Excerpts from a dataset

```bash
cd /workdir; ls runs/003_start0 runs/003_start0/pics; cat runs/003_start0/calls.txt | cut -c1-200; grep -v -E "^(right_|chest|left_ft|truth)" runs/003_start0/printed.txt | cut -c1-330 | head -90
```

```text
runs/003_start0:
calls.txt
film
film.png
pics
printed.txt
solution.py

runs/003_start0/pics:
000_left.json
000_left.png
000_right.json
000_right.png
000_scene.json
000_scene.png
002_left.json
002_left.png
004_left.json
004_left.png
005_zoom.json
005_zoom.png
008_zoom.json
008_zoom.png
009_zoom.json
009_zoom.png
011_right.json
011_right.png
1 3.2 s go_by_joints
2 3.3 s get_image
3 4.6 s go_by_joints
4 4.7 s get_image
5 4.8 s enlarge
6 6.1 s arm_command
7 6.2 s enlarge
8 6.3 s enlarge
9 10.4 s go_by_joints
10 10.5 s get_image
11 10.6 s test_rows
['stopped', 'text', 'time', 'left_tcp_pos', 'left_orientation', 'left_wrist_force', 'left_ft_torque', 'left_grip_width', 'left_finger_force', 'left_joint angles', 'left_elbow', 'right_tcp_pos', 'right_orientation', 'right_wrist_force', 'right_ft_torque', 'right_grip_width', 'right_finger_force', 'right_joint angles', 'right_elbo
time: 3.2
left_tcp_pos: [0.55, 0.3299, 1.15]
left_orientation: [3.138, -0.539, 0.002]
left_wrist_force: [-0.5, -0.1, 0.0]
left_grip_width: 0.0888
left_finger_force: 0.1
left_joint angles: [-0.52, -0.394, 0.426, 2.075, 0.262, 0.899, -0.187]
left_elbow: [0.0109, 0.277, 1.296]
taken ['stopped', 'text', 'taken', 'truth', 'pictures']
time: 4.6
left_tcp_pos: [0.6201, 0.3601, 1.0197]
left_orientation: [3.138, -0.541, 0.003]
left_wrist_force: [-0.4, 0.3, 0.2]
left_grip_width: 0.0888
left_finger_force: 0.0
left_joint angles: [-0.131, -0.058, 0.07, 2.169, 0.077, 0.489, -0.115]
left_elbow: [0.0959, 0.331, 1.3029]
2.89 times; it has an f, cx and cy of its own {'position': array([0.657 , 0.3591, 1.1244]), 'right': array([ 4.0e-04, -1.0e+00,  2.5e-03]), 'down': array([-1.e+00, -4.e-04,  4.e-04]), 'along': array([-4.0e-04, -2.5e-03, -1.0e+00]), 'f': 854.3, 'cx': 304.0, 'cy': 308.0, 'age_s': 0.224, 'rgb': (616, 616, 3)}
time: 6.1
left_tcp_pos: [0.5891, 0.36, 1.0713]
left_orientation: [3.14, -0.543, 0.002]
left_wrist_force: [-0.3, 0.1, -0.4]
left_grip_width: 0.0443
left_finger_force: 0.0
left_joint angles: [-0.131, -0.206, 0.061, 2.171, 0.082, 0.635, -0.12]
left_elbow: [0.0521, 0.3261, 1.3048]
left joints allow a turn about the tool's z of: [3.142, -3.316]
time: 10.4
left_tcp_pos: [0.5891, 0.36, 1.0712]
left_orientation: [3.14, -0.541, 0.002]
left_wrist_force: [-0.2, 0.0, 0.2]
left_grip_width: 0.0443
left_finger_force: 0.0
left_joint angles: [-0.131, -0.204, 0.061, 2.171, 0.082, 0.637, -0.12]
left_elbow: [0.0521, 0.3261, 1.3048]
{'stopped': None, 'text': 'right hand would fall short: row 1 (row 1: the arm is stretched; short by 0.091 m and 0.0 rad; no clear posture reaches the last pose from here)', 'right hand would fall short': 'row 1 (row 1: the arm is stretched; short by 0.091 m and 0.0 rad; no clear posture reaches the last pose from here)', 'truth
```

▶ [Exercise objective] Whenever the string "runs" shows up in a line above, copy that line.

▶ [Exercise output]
cd /workdir; ls runs/003_start0 runs/003_start0/pics; cat runs/003_start0/calls.txt | cut -c1-200; grep -v -E "^(right_|chest|left_ft|truth)" runs/003_start0/printed.txt | cut -c1-330 | head -90
runs/003_start0:
runs/003_start0/pics:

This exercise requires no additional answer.